The USART can be configured in the following modes:
- Asynchronous (full-duplex)
- Synchronous – Master (half-duplex)
- Synchronous – Slave (half-duplex)
There are also two different modes namely the 8-bit and 9-bit mode, in this tutorial we will configure the USART module to work in Asynchronous mode with 8-bit communication system, since it is the most used type of communication. As it is asynchronous it doesn't need to send clock signal along with the data signals. UART uses two data lines for sending (Tx) and receiving (Rx) data. The ground of both devices should also be made common. This type of communication does not share a common clock hence a common ground is very important for the system to work.
At the end of this tutorial you will be able establish a communication (UART) between your computer and your PIC Microcontroller and toggle an LED on the PIC board from your laptop. The status of the LED will be sent to your laptop from the PIC MCU. We will test the output using Hyper Terminal in computer. Detailed Video is also given at the end of this tutorial.
Requirements:
Hardware:
- PIC16F877A Perf Board
- RS232 to USB converter Module
- Computer
- PICkit 3 Programmer
Software:
- MPLABX
- HyperTerminal
A RS232 to USB converter is required to convert the serial data into computer readable form. There are ways to design your own circuit instead of buying your own module but they are not reliable as they are subjected noise. The one which we are using is shown below
Note: Each RS232 to USB converter would require a special driver to be installed; most of them should get installed automatically as soon as you plug in the device. But, if it doesn’t relax!!! Use the comment section and I will help you out.

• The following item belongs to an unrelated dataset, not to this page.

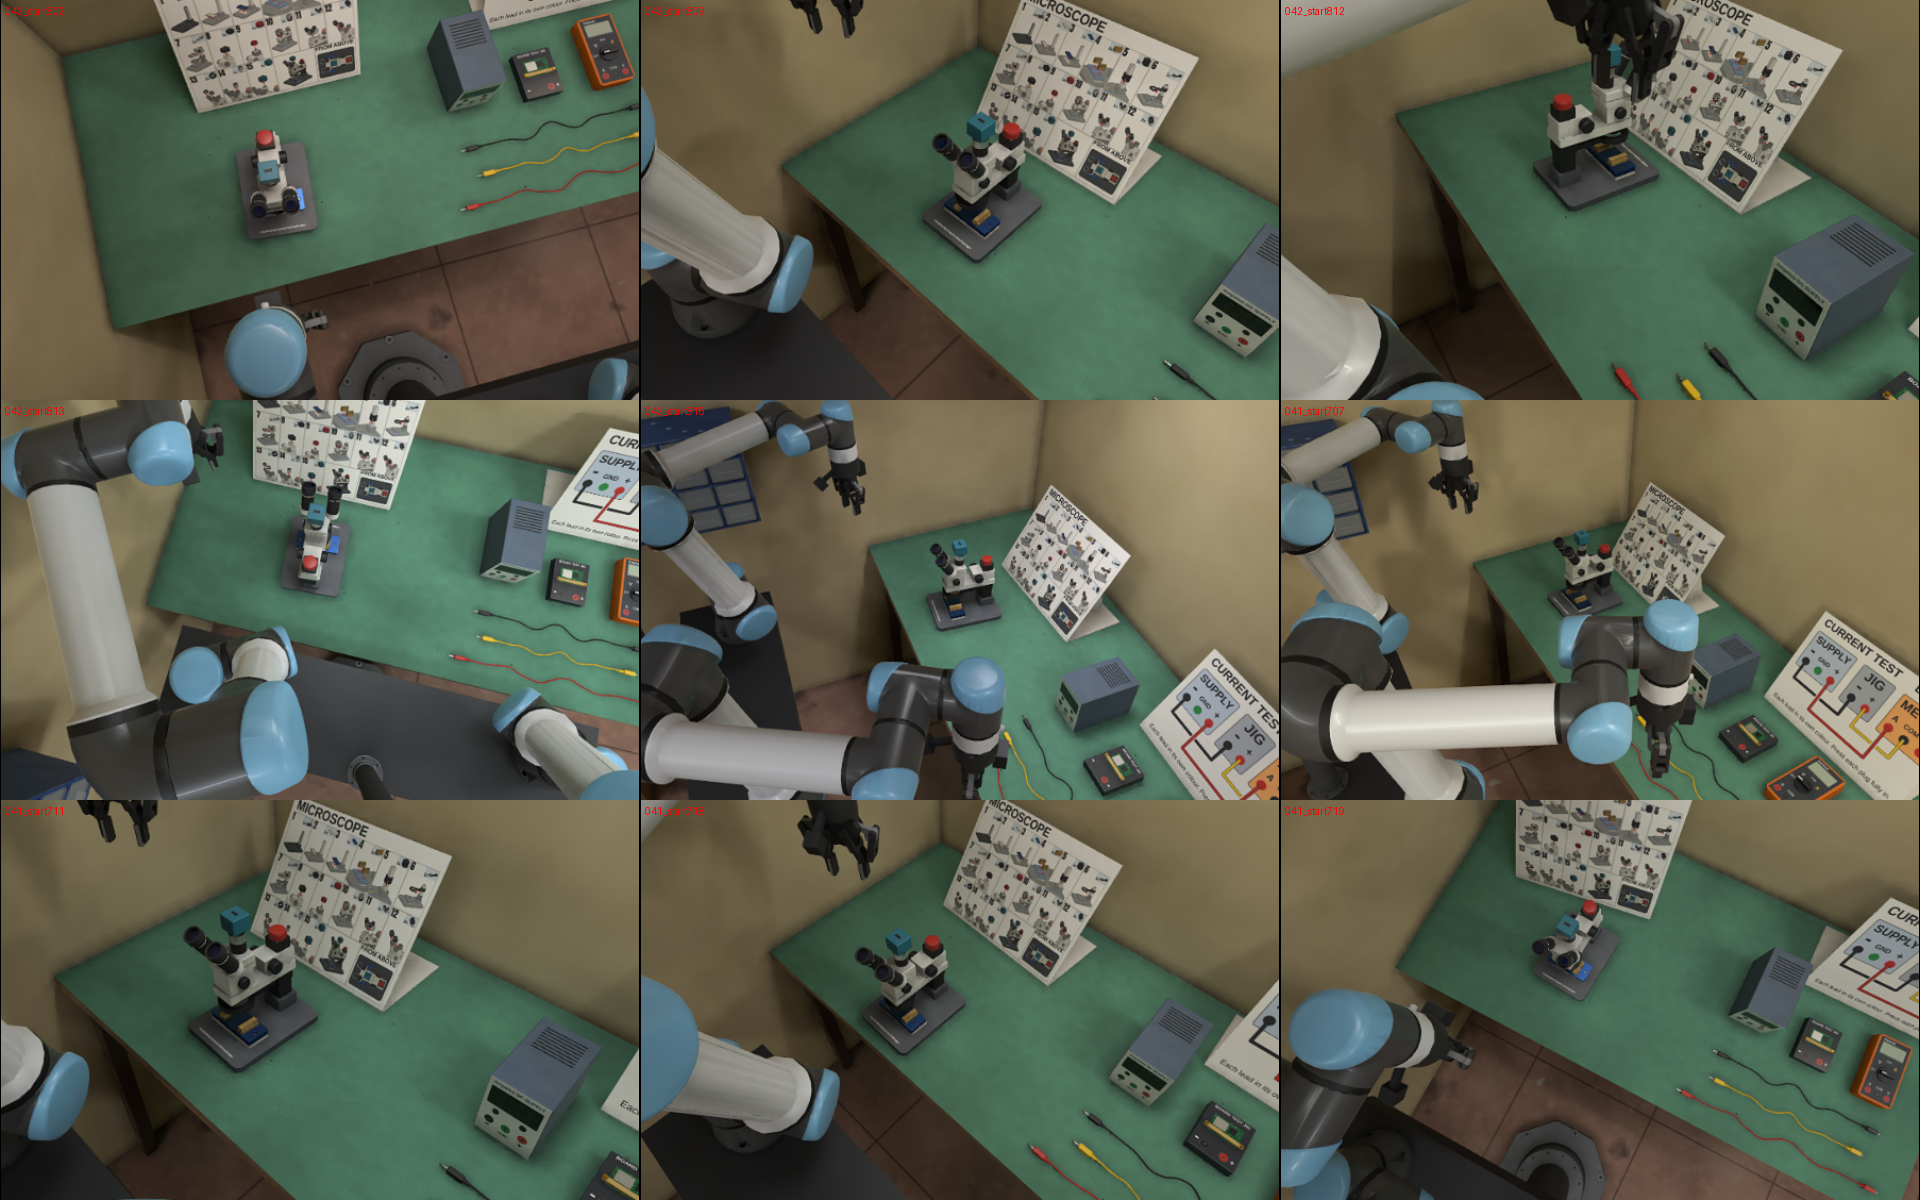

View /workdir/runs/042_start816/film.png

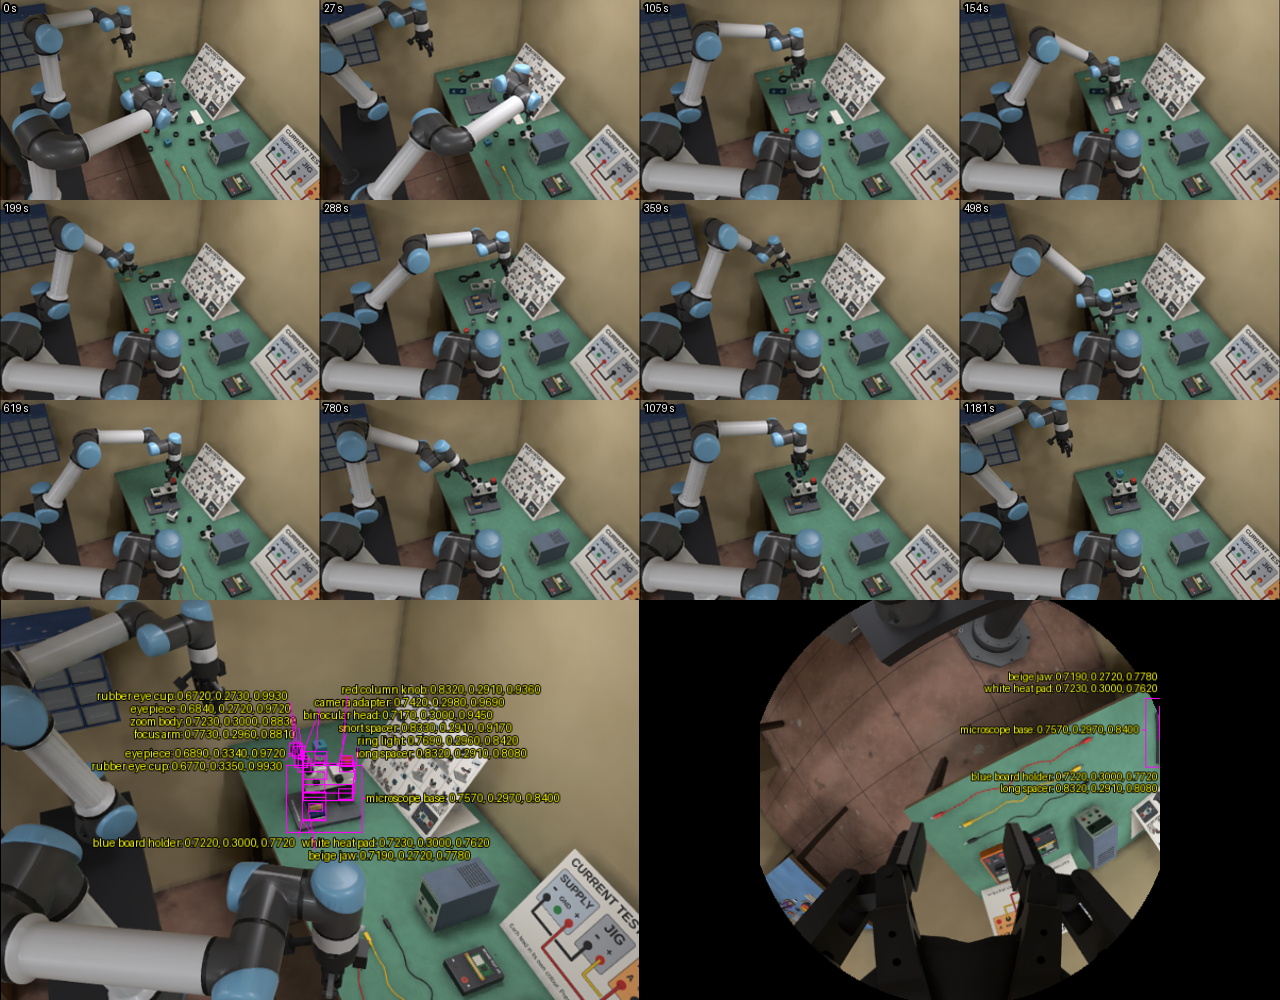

Programming PIC Microcontroller for UART Communication:
Like all modules (ADC, Timer, PWM) we should also initialize our USART module of our PIC16F877A MCU and instruct it to work in UART 8-bit communication mode. Let’s define the configuration bits and start with the UART initialization function.
Initializing the UART module of the PIC Microcontroller:
The Tx and Rx pins are physically present at the pins RC6 and RC7. According to datasheet let’s declare TX as output and RX as input.
//****Setting I/O pins for UART****//
TRISC6 = 0; // TX Pin set as output
TRISC7 = 1; // RX Pin set as input
//________I/O pins set __________//
Now the baud rate has to be set. The baud rate is the rate at which information is transferred in a communication channel. This can be one of the many default values, but in this program we are using 9600 since its the most used baud rate.
/**Initialize SPBRG register for required
baud rate and set BRGH for fast baud_rate**/
SPBRG = ((_XTAL_FREQ/16)/Baud_rate) - 1;
BRGH = 1; // for high baud_rate
//_________End of baud_rate setting_________//
The value of the baud rate has to be set using the register SPBRG, the value depends on the value of the External crystal frequency, the formulae to calculate the baud rate is shown below:
SPBRG = ( ( _XTAL_FREQ/16 ) / Baud_rate) – 1;
The bit BRGH has to be made high to enable high speed bit rate. According to datasheet (page 13) it is always advantageous to enable it, as it can eliminate errors during communication.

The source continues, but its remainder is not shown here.